When you lose a loved one to suicide, the grieving process is unlike any other. There are so many questions that will never have answers and they plague your psyche relentlessly. Giant waves of sadness turn almost instantly to intemperate anger. Those emotions ultimately subside but more often than not there is an overwhelming sense of guilt that pulls you into the scenario like the surprise of an undertow. "If I had only called more often" or "I should have recognized the cry for help," are just a couple of the tormenting questions that can linger for weeks, months...even years. And it's also interesting to note that when death occurs as the result of any number of diseases (cancer, heart attack, etc.), you'll never hear the words "selfish," "irresponsible," or "cowardice." Those words are reserved for people who commit suicide. Rarely will you see a funeral where heads are held high celebrating a suicide victim. Yet Anna had a voice that could attempt to speak for those souls who no longer could. By virtue of her own experience, she could explain the seemingly unexplainable, which (of course) is why Anna was always there to lend support to the friends and to the family of those who fought the valiant battle but ultimately lost, like David Rappaport.

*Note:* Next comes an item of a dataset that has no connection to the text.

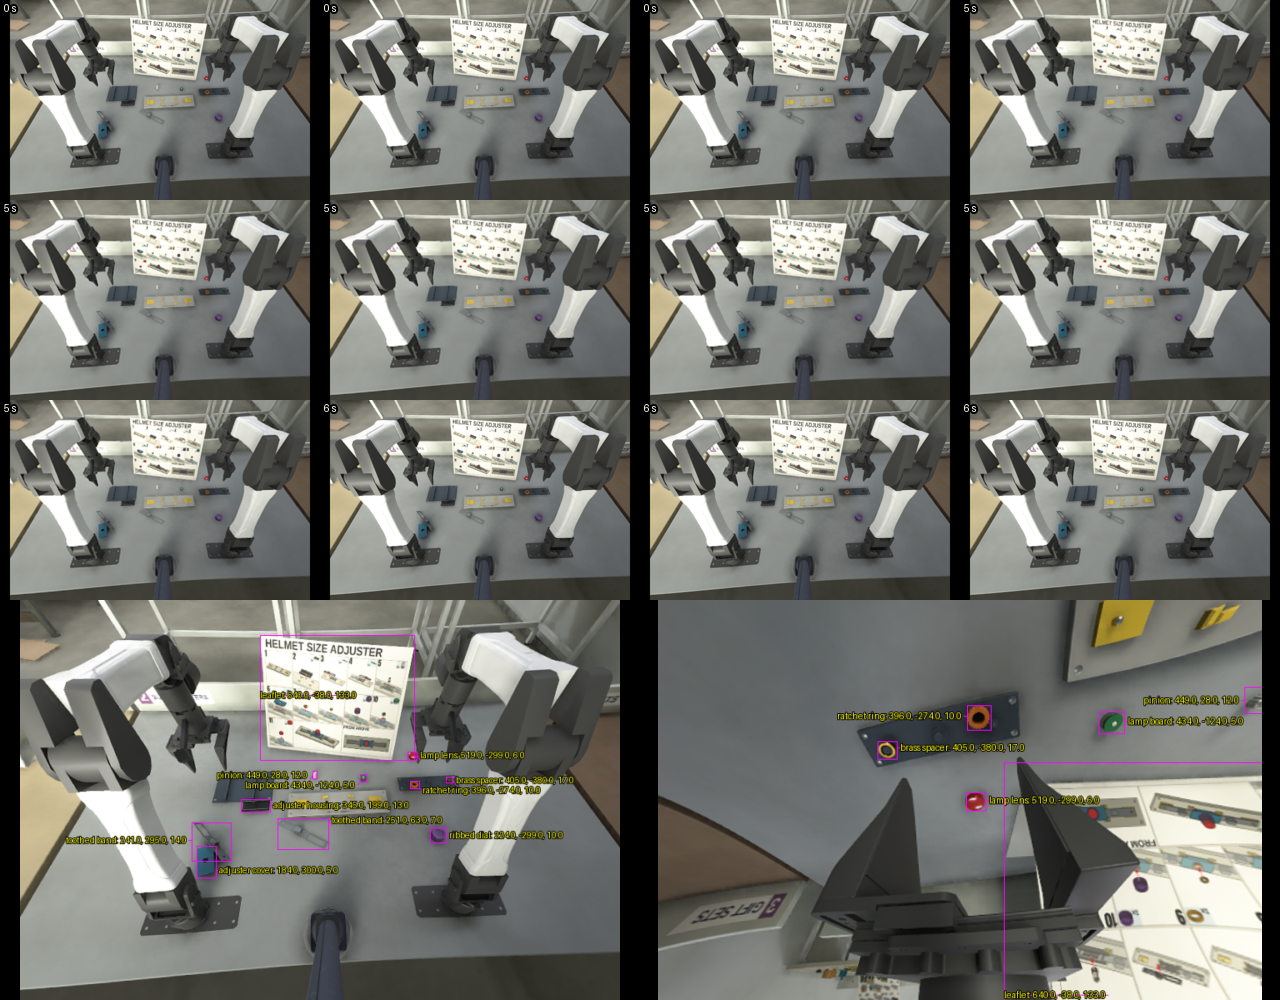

Changing the conversation about suicide and bringing national attention to mental illness as well as restoring the honor and the dignity of those who suffer from it were paramount issues to Anna "Patty Duke" Pearce. But equally as important to her were her loving and gifted children, whom she adored. I know this because she wrote to me about them.

One of those children, the gifted actor Sean Astin, is honoring the woman he got to call "mom," by taking the reigns from Anna with his attempt to establish the Patty Duke Mental Health Initiative.

Please take a minute to read his heartfelt and poignant words here.

In many ways Anna has become the 'miracle worker.' Not unlike Anne Sullivan did with Helen Keller in the movie, Anna Pearce (aka "Patty Duke) has broken down some of the walls of silence by shedding light on darkness few can understand... through her persistence, her love, and her sheer stubbornness.